Waitwaitwait- here we’re talking about different kinds of black box, I think
a NN is a black box because its complexity makes it so that we can look at all its parts (its nodes, layers, activation functions, loss, etc.) and see it in action, and despite knowing what it looks like we cannot extract information such as “this machine recognizes this handwritten number as a 3 because it has two bumps”, for the reason that (afaiu) this is just not how NNs work and hence it is not a meaningful exercise to try to formulate statements of that kind. However nothing magical is happening and if one wanted to one could still “open the box” and follow every step of the computations that take place in the training process
the estimator in the course is treated a black box (also) because we just type
mylinearclassifier = tf.estimator.LinearClassifier(...) without asking what it might look like: we press a button, it does the thing. By this standard, even a car can be a black box, in that I could be able to drive without having the slightest idea how a car transmission system works or even what engines look like at all. So, our linear classifier is a NN: what can I expect of what it should look like? How many layers, which activation functions do we apply, …? I mean, I guess that it’s not important to know the exact answer (also because of the point above!), but perhaps one at least in the ballpark- just to have a feeling of what is a sensible implementation of such a NN
Not sure if what I’m asking makes any sense
A “blackbox” generally refers to the concept of putting certain inputs in, getting some outputs out - and having no idea what’s happening inbetween.
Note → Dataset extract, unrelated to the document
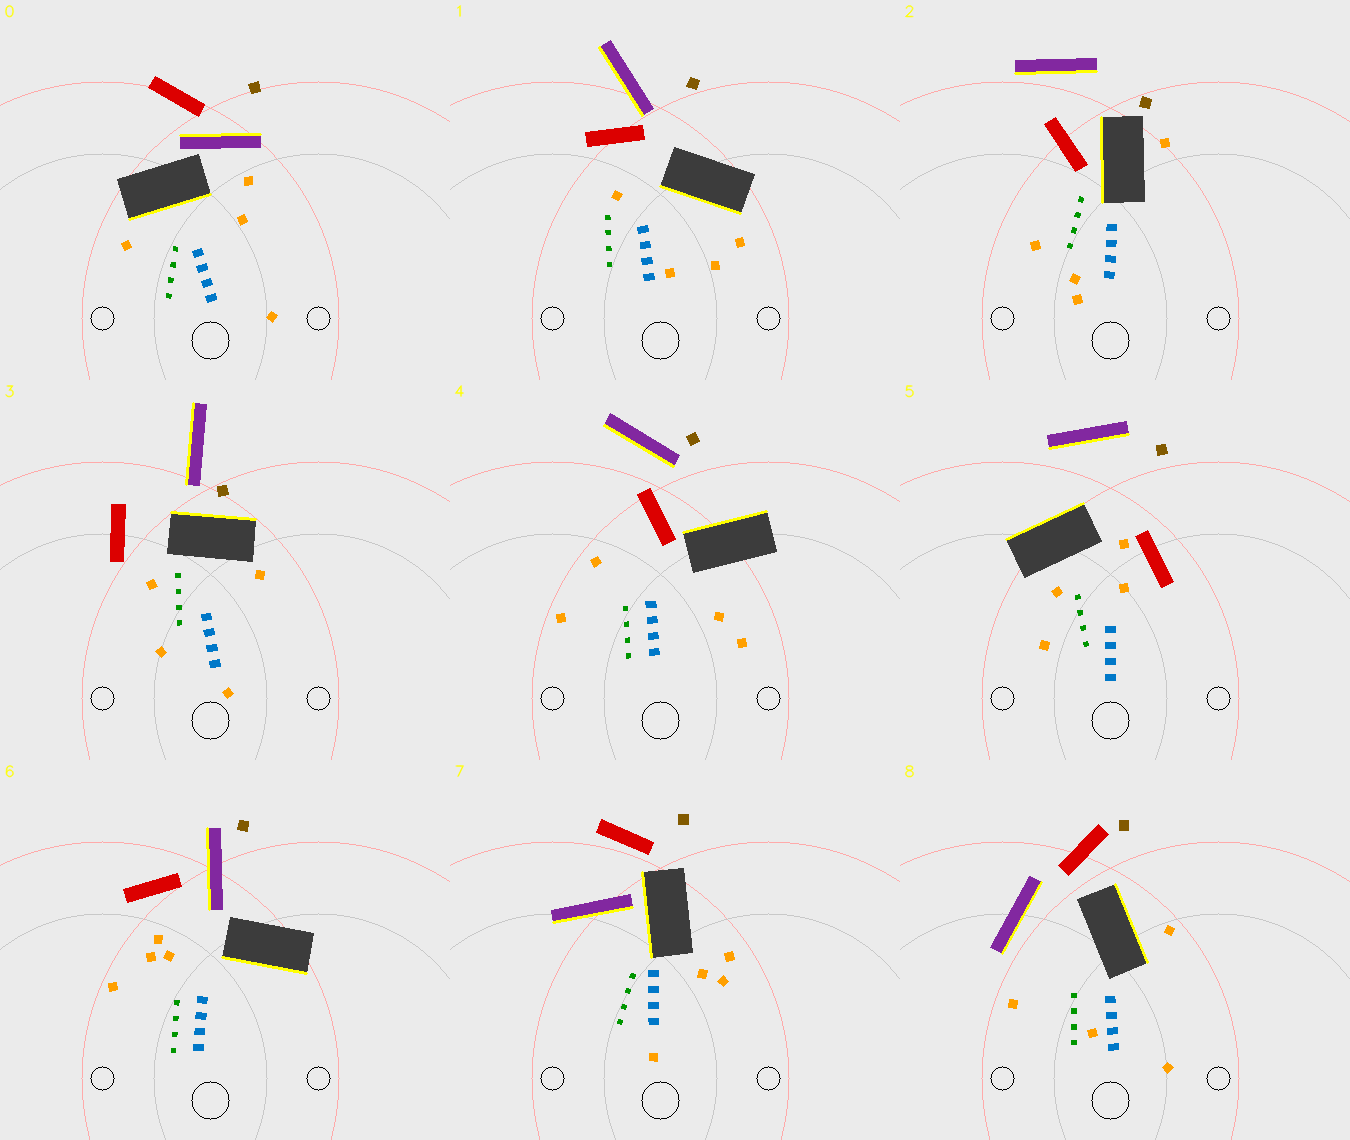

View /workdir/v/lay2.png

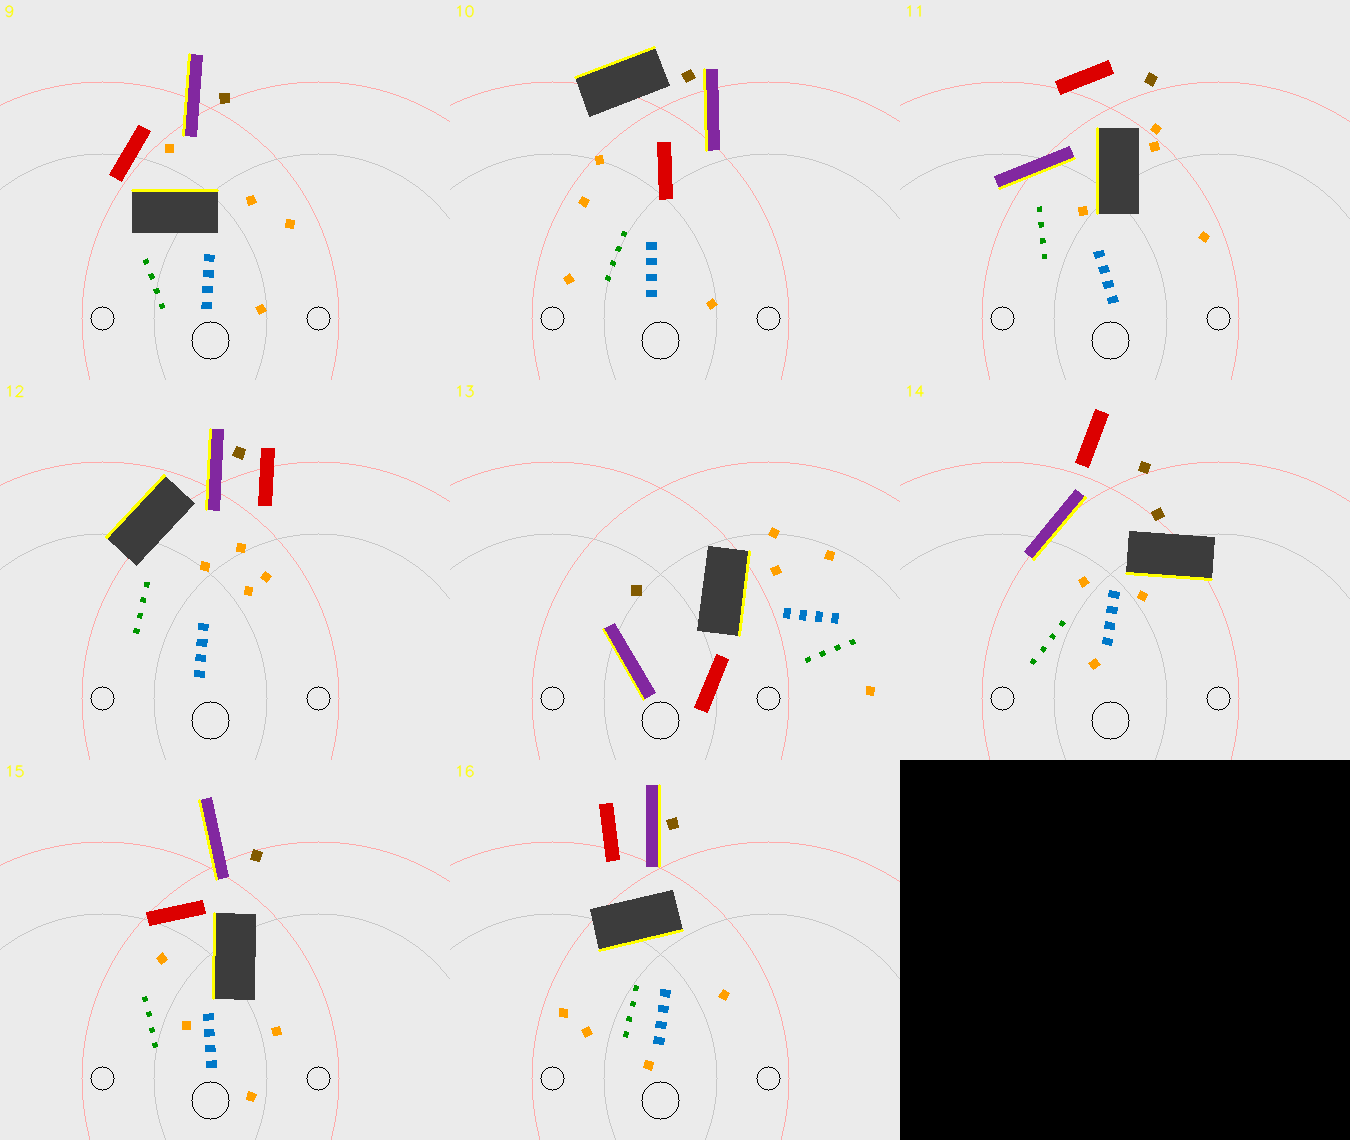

Even a basic linear regression can be just that, if you don’t know HOW it’s actually done. Ofcourse if you understand the concept and just don’t know the exact implementation in a library, then “blackbox” doesn’t really apply.
A NN or even DNN… unlike a linear regression, there isn’t that much to actually learn. How a linear regression works is understandable - but how a NN is actually able to turn inputs into meaningful outputs? That’s another thing… Like, with image recognition and some basic models you can still get a decent understanding on how weights and biases in general work and influence the result. But the deeper the model, the less likely it is to get any understanding out of it.
No, I meant a linear classifier is a black box since it’s a neural network. All the stuff you said about understanding a neural net also applies to the linear classifier. There are implementation details for any neural network regarding the number and types of layers, dropouts, etc. Just because a neural net sorts dogs and cats or computes a linear regression is irrelevant because it’s just a mathematical model taking in numbers and outputting numbers to which we assign meaning.
Since it sounds like you’re more interested in the implementation details, the bad news is that they are determined experimentally (and some experience and intuition, which is obtained experimentally…). A good cat/dog classifier is developed by trial and error and not from a set recipe. You can research specific problem domains and find out what particular neural nets work well for that problem as many have published solutions that work very well.
Back to the regression, I can teach a computer to compute a regression algebraically since I know how to do it. A neural net regression is the computer analog of plotting the points for the regression and estimating the line of best fit with a straightedge. We always have to remember that determining how neural nets learn is close to equivalent to determining how we learn, and we’re not far beyond trial and error on either front.
Thank you @Jagaya and @jeremy.a.gray for your answers
Not really? Like, “trial and error” is a broad concept and the way an optimization for a NN works is in no way compareable to how the brain works. Not just because the brain has more “neurons” but because those neurons build sub-structures with specific tasks while at the same time the brain has some plasticity which allows it to adjust to differnt aspects and sometimes one area can take over tasks from another.
Sowhere in the billion-year history of life it might come down to “trial and error” but with the modern brain, we have a structure with a level of functionality and “learning” which far outperforms the mere “trial and error” concept of ML.